Sea level rise
Sea level rise will be one of the most catastrophic impacts of climate change. Yet State and Federal governments are failing to seriously grapple with the problem, basing their policy on expected sea-level rises only half the height of those that scientists say we should take into account for planning purposes. We are working to educate the public on threat of sea level rise and campaigning for governments to take the full range of scientific pinion into account.
Download the Climate Centre primer on sea level rise here
Read "Coastal studies experts: “For coastal management purposes, a [sea level] rise of 7 feet (2 meters) should be utilized for planning major infrastructure” here.
Check the Ozcoast website
Find out about the Port Philip Rising walk
The Facts
Around the world, sea levels rise and fall with the planet's average temperature. As temperature rises, the oceans expand and the polar glaciers melt.
During the last ice age 20,000 years ago temperatures were 5 degrees cooler and sea levels 120 metres lower. If human emissions continue along their current path, global temperatures will be 5 degrees warmer, enough to eventually melt all the polar ice caps and push sea levels 70 metres higher than today.
Even the common target of limiting the temperature increase to 2 degrees will likely increase the sea level by 15–30 metres, but these processes can take hundreds of years. Little is known about the total amount of possible sea-level rise in equilibrium (in the long run when all the imbalances are worked through the climate system) with a given amount of global warming. This is because the melting of ice sheets is slow, even when temperature rises rapidly. As a consequence, current predictions of sea-level rise for the next century consider only the amount of ice sheet melt that will occur until that time, not the total amount of ice sheet melting that will occur over millennia.
However a new paleoclimate record reveals a systematic equilibrium relationship between global temperature and CO2 concentrations and sea-level changes over the last five glacial cycles. Projection of this relationship to today's CO2 concentrations results in a sea-level at 25 (+/-5) metres above the present. This is in close agreement with independent sea-level data from the Middle Pliocene epoch, 3-3.5 million years ago, when atmospheric CO2 concentrations were similar to the present-day value. (http://www.sciencecentric.com/news/article.php?q=09062103-study-document...)
The immediate question is how much is the sea level likely to rise this century. The view of the 2007 IPCC report of about a half-metre rise by 2100 is now too conservative.

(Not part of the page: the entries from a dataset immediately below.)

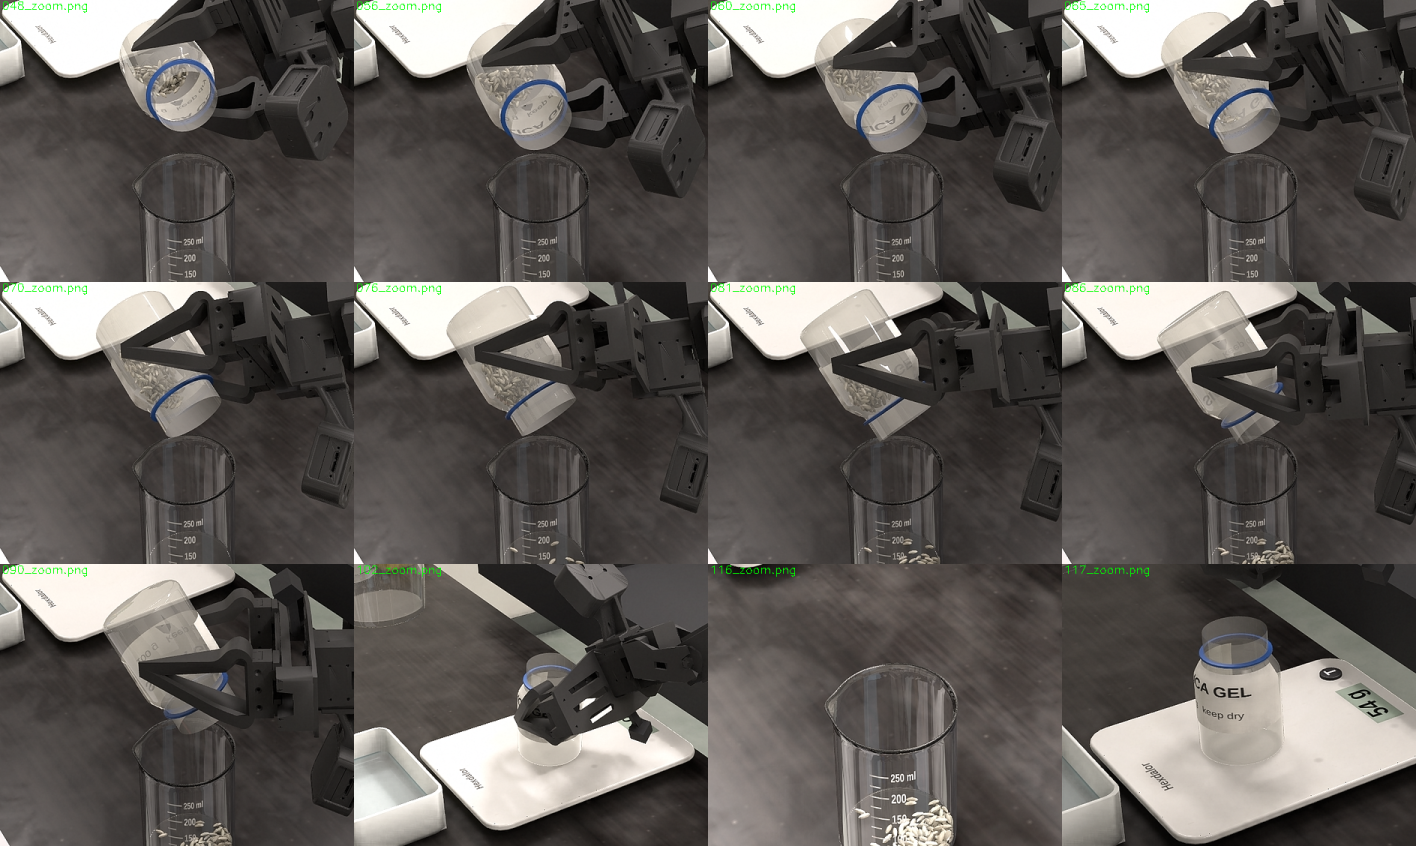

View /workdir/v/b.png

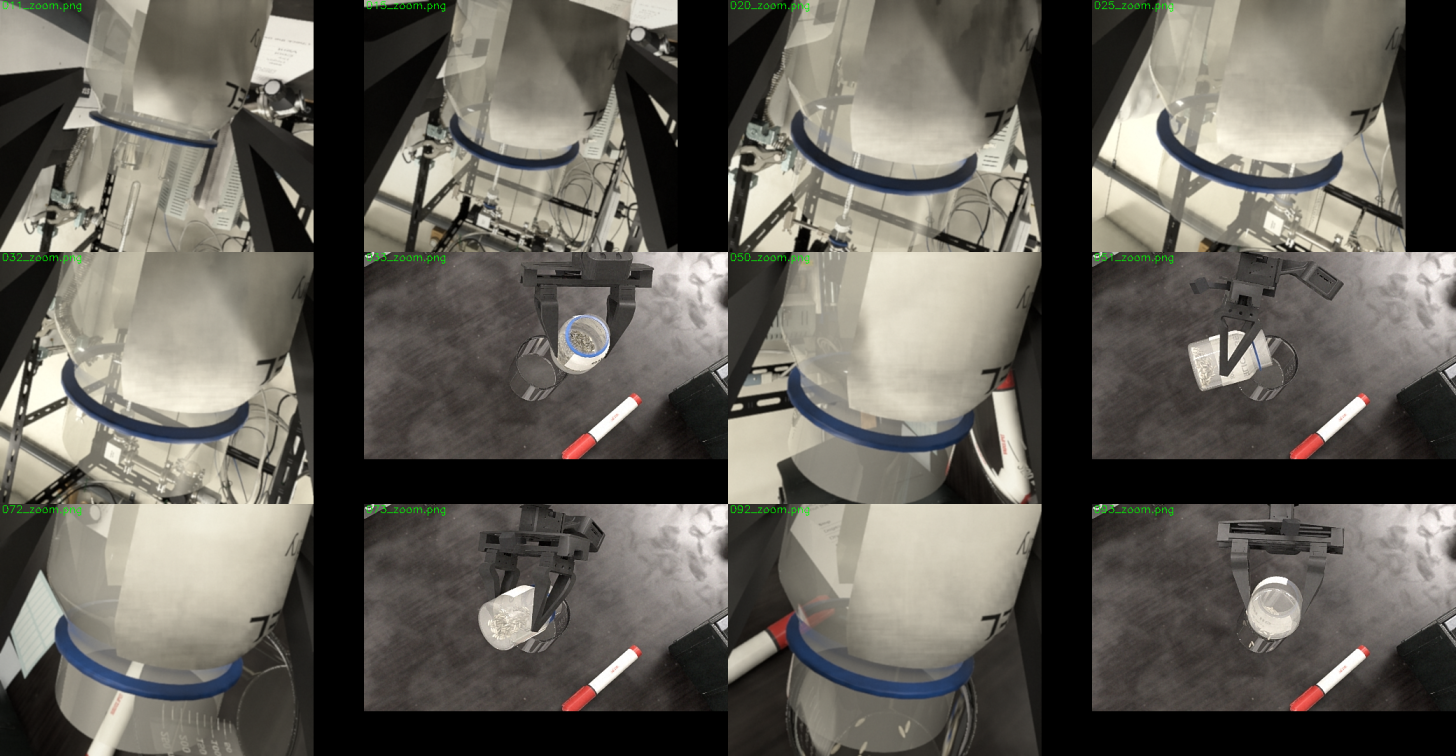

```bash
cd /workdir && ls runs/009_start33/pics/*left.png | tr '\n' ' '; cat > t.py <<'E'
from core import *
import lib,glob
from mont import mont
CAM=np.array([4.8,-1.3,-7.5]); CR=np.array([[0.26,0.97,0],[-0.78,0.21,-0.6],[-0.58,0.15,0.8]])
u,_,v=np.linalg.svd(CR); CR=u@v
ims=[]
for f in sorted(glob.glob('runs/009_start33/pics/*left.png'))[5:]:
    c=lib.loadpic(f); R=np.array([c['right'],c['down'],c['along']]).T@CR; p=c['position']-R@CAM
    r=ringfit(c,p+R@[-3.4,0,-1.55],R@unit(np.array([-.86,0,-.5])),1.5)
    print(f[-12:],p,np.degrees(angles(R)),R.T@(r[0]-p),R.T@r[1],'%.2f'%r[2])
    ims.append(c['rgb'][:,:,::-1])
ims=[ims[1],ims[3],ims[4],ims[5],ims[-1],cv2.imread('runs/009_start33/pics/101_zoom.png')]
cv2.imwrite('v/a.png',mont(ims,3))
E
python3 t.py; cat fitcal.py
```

The general scientific view is now for a rise of 1–2 metres this century, but higher levels of 4-5 metres cannot be excluded, because it it is difficult to predict accurately how fast the huge polar ice sheets will respond to global warming.
For example, some recent research said 2 metres of SLR was upper bound of how much ice could physically be lost from Greenland and Antarctica this century, but this was based on assumption that all ice shelves would remain intact, but some are very vulnerable and already on the edge of being lost.
Earth scientists Mark Siddall and Michael Kaplan say Greenland's glacial slab is entering into a temperature range at which it is becoming "particularly vulnerable" to fast-track melting.
Recent research examining the paleoclimate record shows sea level rises of 3 metres in 50 years due to the rapid melting of ice sheets 120,000 years ago.(http://news.nationalgeographic.com/news/2009/04/090415-sea-levels-catast...)
Will Steffen's (ANU) 2009 report published by Department of Climate Change says that:
• Sea-level rise now 3 mm per year 1993-2003
• Greenland over the past 15 years has changed from being approximately in balance to now losing ice at a rate of 200 billion tonnes per year or greater
• A recent analysis shows warming of about 0.1C per decade over the West Antarctica region over the last half century, attributed in part to changes in sea surface temperature
• Sea‑level rise larger than the 0.5–1.0 m range – perhaps towards 1.5 m (i.e. at the upper range of the statistical projection of Rahmstorf 2007) – cannot be ruled out. There is still considerable uncertainty surrounding estimates of future sea‑level rise. Nearly all of these uncertainties, however, operate in one direction, towards higher rather than lower estimates.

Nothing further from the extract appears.